Democrats Are Ditching Class, and It’s Costing Them Working-Class Voters

Neither mainstream American political party has a compelling message for working-class voters. As a result, voters are starting to vote in line with their cultural opinions, not their class interests. Unfortunately, that’s good news for the Right.

President Biden Delivers Remarks On Russia And Ukraine

US president Joe Biden in the White House on February 15, 2022 in Washington, DC. (Alex Wong / Getty Images)


More than a year into Joe Biden’s presidency, it’s clear that the president is not, as some had anticipated, the “second coming of FDR and LBJ.” His signature infrastructure bill, which the White House touted as being “twice as big” as the New Deal, is no New Deal at all — it doesn’t even hold a candle to the Great Society.

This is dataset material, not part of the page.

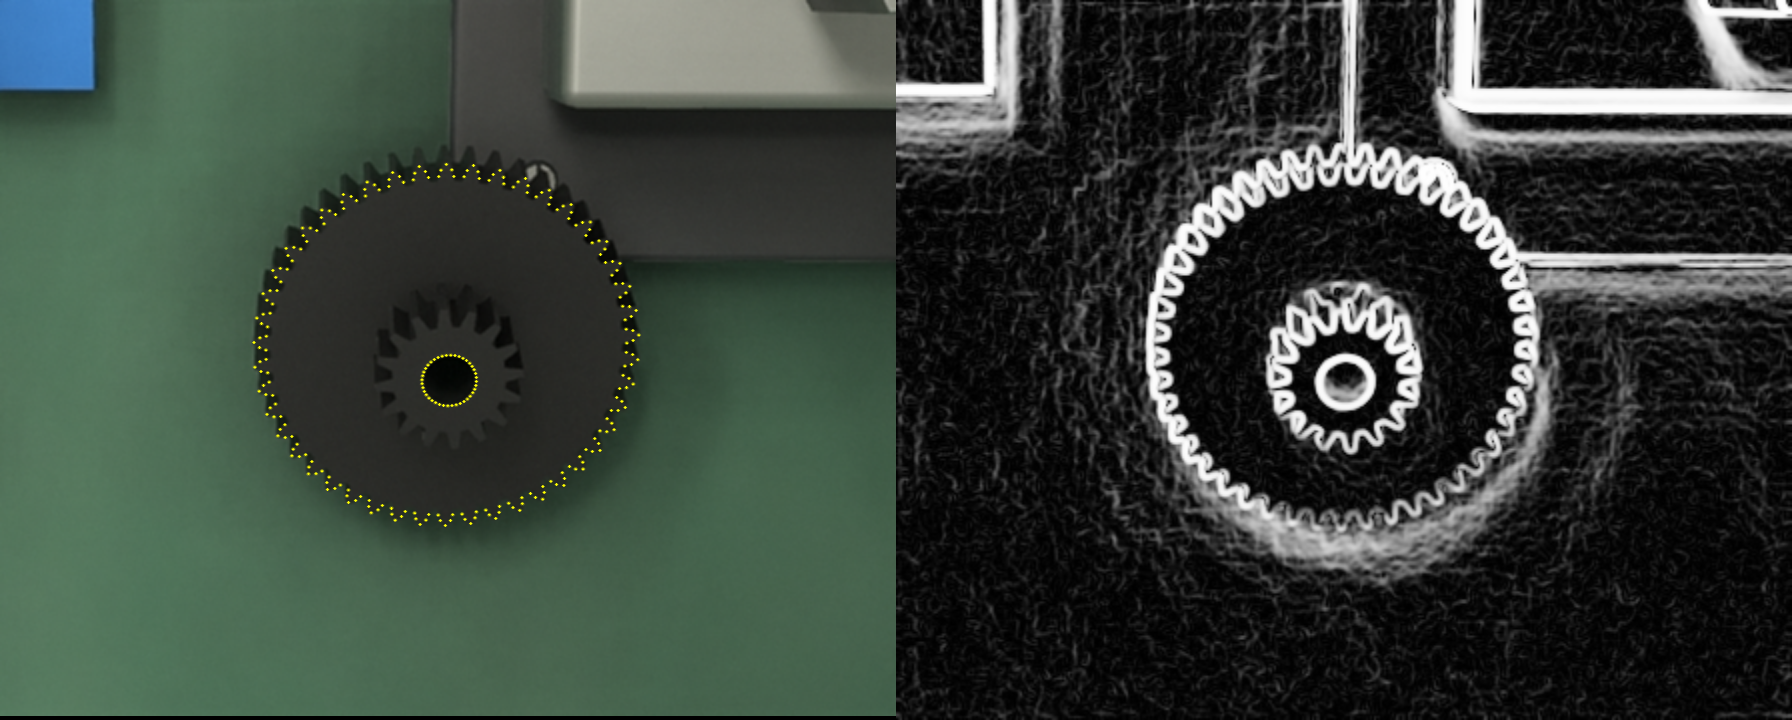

Biden’s failure to fulfill the liberal punditry’s most breathless predictions about his administration is bad news for America’s working class, most of whom are living paycheck to paycheck. It’s also bad news for the Democratic Party, which has been hemorrhaging working-class voters for decades and has now entered triage.

The Democratic Party’s top brass has portrayed this shift as a conscious strategy. As New York senator Chuck Schumer put it, “For every blue-collar Democrat we lose in western Pennsylvania, we will pick up two moderate Republicans in the suburbs in Philadelphia.” But those numbers don’t add up electorally. To stay afloat, the party needs to win back the working-class voters it’s lost. And to do that, it needs to demonstrate that it’s able to enact policy in workers’ favor, which the Biden administration has so far been unable to accomplish.